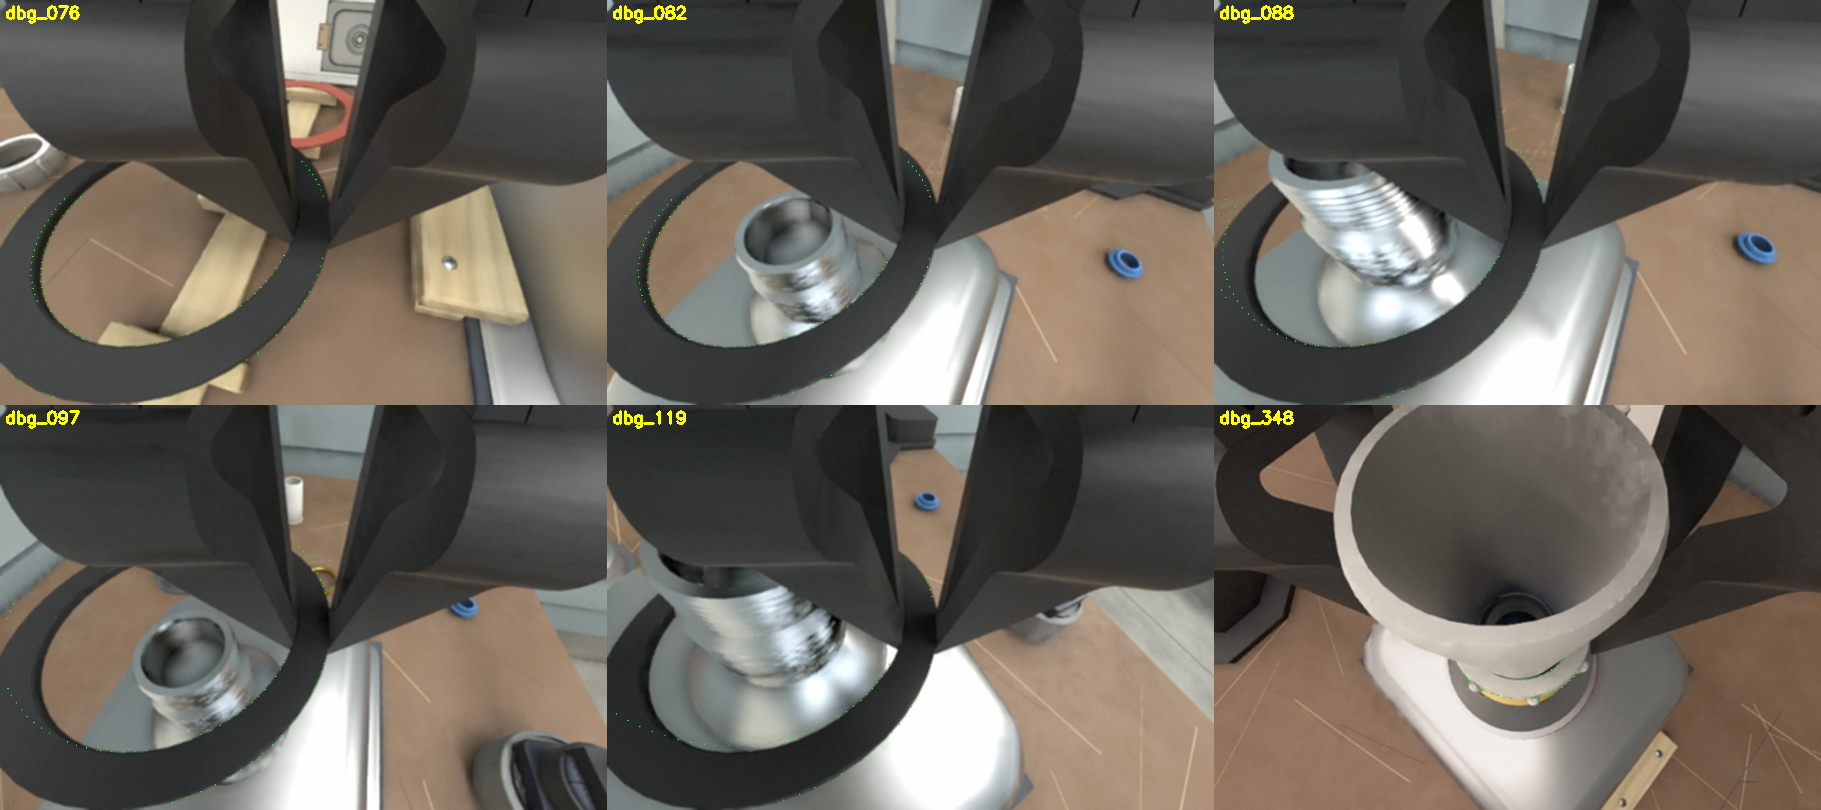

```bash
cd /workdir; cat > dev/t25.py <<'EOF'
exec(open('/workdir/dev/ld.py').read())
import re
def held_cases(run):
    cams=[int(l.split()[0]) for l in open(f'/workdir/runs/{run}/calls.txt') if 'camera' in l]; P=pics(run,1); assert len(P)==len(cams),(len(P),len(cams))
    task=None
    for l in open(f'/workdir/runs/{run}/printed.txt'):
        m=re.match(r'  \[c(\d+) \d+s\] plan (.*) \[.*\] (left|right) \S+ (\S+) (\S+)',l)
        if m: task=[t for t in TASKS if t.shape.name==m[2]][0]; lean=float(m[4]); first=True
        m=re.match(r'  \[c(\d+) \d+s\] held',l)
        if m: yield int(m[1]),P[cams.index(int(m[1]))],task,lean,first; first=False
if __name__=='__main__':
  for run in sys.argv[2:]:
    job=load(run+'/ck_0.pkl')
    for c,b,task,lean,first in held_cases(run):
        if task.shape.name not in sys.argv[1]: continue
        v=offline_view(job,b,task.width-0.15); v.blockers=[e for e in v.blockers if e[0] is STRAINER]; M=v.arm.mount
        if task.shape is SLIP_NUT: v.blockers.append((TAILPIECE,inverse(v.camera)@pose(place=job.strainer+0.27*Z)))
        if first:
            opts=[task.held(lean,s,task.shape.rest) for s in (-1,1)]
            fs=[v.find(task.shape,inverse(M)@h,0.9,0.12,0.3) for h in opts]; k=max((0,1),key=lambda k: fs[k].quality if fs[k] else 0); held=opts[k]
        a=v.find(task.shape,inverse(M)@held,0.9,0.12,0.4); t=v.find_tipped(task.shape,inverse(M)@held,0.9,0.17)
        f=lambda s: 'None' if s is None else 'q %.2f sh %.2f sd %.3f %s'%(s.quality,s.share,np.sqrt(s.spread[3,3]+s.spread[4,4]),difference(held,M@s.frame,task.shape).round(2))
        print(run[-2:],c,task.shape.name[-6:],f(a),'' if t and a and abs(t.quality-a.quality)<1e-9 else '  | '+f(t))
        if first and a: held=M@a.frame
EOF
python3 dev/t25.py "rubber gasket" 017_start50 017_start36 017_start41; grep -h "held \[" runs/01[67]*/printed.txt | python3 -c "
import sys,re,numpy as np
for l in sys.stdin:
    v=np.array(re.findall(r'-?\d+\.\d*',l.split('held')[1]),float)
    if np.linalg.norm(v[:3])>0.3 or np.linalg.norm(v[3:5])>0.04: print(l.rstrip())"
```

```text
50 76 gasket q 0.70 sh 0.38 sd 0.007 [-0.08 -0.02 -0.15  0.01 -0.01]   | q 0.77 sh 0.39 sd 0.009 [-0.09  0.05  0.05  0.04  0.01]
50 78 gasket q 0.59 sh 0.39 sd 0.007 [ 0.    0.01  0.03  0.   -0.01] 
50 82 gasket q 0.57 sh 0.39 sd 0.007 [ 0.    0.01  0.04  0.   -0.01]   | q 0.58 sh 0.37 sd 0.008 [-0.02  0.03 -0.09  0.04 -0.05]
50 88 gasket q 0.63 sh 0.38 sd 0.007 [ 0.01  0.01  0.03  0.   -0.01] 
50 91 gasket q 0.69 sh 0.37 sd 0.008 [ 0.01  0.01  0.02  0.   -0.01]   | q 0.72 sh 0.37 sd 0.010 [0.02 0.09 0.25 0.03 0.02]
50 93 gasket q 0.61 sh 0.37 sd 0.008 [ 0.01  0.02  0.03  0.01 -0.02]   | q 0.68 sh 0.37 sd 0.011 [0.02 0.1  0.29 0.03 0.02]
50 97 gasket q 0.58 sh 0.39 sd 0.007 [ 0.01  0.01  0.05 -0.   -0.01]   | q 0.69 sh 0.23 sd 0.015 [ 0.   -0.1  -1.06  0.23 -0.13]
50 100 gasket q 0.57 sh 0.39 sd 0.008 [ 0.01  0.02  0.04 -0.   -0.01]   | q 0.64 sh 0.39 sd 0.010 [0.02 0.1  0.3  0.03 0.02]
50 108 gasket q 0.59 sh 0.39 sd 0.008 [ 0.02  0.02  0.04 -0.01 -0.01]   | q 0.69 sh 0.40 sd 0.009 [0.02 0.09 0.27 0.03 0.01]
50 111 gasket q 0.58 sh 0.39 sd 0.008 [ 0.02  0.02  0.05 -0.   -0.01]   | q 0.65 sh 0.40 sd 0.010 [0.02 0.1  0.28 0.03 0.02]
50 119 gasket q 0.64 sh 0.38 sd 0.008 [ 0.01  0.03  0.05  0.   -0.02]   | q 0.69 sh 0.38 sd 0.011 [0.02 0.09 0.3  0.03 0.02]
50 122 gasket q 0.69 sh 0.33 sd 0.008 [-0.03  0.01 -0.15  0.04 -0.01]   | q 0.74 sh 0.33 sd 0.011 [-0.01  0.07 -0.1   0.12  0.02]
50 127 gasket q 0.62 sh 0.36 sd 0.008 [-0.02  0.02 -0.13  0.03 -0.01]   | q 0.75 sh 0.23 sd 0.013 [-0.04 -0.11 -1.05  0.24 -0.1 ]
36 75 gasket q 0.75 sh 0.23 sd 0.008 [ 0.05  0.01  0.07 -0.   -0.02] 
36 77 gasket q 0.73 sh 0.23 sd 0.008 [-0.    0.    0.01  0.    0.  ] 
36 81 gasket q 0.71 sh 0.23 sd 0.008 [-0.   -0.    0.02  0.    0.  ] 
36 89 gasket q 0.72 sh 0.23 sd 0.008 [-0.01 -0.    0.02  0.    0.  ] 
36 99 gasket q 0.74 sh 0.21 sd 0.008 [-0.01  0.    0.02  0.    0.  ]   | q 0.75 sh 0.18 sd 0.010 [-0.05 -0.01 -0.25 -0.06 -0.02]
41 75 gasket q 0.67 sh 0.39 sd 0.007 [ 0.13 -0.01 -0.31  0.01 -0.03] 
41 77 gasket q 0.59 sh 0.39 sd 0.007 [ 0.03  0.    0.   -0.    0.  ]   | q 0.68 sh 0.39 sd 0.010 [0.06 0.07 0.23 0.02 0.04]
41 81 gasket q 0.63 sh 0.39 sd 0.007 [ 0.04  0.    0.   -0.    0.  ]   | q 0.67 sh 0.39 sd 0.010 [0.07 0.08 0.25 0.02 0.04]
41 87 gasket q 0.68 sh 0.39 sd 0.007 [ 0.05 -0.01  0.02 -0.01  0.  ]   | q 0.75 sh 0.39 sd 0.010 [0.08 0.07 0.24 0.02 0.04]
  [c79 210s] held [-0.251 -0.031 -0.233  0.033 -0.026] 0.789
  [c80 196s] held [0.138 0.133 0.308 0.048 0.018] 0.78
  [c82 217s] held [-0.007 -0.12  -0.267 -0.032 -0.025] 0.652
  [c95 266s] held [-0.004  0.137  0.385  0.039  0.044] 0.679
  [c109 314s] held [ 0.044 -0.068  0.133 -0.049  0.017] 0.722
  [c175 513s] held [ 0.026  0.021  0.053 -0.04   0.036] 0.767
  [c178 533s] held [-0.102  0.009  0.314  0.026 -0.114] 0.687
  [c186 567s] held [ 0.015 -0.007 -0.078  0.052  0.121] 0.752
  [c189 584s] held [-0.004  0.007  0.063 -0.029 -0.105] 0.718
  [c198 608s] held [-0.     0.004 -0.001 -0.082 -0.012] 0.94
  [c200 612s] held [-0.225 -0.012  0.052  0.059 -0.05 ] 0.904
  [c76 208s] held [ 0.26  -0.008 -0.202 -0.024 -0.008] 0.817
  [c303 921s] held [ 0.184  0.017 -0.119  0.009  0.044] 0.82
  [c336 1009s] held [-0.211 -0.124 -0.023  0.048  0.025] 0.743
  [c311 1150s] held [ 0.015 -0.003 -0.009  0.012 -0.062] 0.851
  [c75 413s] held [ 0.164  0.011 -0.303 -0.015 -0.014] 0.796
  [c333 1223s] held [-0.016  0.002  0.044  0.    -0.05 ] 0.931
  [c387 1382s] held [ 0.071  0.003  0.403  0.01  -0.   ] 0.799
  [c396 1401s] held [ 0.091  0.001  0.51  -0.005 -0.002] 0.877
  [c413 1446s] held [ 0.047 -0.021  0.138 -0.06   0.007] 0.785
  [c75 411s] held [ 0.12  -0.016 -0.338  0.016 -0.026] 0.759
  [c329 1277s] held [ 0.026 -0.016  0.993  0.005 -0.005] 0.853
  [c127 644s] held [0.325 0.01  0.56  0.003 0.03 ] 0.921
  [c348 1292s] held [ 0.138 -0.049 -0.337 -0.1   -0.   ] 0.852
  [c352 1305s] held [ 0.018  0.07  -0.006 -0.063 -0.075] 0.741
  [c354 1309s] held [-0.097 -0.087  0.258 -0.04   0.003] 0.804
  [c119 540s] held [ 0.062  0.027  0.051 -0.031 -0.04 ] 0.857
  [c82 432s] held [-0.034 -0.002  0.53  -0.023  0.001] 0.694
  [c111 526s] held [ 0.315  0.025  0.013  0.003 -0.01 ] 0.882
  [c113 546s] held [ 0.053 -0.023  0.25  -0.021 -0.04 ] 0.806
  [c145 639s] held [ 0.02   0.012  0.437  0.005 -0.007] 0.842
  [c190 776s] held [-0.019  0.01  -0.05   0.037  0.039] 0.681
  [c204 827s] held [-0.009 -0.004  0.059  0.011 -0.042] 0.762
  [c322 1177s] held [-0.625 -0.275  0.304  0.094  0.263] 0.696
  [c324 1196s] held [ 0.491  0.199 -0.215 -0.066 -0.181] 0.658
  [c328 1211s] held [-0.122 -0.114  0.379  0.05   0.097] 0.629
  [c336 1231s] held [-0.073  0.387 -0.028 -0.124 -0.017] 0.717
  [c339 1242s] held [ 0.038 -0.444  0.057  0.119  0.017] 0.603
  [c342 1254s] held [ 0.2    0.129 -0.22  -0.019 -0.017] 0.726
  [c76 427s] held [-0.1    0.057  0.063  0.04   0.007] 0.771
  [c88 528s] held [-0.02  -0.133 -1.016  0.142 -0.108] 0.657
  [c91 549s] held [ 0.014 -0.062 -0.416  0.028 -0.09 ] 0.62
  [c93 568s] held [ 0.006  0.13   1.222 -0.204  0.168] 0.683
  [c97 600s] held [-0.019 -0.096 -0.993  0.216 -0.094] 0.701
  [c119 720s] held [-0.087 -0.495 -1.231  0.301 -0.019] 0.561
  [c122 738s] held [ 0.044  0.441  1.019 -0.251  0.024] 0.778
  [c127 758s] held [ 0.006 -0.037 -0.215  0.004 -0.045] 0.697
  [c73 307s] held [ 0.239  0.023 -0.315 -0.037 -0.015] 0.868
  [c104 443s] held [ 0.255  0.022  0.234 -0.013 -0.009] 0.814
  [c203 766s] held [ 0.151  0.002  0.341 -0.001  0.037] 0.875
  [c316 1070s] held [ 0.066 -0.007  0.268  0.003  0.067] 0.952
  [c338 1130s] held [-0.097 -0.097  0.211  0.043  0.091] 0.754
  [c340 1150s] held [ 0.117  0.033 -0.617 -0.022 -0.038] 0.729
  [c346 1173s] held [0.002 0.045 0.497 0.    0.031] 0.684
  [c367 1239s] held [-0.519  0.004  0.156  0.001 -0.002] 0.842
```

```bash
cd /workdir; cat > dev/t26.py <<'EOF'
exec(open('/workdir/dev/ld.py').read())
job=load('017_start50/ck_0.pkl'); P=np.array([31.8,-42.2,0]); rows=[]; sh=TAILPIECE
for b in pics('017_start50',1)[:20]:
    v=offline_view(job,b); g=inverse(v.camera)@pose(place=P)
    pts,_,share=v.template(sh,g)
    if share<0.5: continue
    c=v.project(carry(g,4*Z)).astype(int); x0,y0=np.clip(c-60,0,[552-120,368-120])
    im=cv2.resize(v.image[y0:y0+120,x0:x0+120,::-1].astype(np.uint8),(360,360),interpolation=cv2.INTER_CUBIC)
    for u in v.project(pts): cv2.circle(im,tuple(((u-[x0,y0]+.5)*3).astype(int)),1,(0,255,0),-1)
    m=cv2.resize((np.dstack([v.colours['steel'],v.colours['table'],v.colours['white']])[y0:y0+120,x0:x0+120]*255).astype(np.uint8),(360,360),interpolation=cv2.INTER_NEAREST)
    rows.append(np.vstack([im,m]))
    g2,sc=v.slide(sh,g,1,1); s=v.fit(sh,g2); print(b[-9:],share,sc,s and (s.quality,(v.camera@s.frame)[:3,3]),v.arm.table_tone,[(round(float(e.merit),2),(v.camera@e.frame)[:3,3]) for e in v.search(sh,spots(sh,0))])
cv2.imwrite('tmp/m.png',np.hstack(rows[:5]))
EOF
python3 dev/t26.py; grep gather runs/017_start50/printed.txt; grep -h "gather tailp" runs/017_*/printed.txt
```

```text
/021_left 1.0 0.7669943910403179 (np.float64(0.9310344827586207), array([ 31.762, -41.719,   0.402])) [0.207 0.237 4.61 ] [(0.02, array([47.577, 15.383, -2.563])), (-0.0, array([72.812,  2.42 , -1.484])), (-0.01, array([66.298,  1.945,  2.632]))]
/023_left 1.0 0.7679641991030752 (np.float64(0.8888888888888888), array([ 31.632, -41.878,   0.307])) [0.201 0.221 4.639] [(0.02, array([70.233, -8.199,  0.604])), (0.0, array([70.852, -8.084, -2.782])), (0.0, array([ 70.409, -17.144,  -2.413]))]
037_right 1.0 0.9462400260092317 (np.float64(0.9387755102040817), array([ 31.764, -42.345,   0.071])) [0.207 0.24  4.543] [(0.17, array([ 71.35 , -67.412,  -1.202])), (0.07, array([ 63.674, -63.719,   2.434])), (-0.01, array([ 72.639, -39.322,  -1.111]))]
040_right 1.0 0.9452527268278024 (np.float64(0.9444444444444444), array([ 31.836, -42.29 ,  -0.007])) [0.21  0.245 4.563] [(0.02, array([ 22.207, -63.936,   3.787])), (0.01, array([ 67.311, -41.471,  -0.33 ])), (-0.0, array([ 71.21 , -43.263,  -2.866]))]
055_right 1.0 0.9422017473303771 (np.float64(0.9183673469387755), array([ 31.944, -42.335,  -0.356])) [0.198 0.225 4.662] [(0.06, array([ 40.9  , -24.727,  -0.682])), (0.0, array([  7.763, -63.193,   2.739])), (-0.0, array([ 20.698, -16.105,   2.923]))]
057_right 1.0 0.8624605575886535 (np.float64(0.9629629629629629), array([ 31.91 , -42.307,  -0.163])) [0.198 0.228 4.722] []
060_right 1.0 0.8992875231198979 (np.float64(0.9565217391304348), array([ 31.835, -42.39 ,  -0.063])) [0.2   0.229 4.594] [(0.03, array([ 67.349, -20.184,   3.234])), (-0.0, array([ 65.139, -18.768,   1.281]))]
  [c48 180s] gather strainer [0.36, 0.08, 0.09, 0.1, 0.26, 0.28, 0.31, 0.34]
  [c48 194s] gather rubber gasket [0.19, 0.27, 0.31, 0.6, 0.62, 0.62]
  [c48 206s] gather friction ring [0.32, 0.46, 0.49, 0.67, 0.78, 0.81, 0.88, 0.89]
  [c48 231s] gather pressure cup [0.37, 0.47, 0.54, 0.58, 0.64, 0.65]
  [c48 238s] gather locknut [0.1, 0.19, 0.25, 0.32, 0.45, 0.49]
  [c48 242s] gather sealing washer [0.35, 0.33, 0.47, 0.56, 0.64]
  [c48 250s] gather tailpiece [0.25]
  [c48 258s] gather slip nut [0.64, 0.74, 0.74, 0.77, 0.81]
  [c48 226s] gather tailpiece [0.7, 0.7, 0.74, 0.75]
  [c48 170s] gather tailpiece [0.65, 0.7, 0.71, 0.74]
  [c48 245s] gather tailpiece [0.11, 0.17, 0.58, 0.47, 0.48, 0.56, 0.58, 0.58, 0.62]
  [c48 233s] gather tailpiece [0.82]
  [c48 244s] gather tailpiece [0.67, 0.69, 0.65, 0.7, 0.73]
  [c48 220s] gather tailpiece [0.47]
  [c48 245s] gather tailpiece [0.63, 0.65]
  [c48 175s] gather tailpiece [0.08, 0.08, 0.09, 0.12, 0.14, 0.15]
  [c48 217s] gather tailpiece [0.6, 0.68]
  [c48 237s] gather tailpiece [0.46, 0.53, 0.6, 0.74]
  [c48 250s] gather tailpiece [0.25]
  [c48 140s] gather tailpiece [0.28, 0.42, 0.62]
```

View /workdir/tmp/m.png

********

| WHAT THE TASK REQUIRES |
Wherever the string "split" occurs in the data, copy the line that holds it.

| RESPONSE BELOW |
    cams=[int(l.split()[0]) for l in open(f'/workdir/runs/{run}/calls.txt') if 'camera' in l]; P=pics(run,1); assert len(P)==len(cams),(len(P),len(cams))
    v=np.array(re.findall(r'-?\d+\.\d*',l.split('held')[1]),float)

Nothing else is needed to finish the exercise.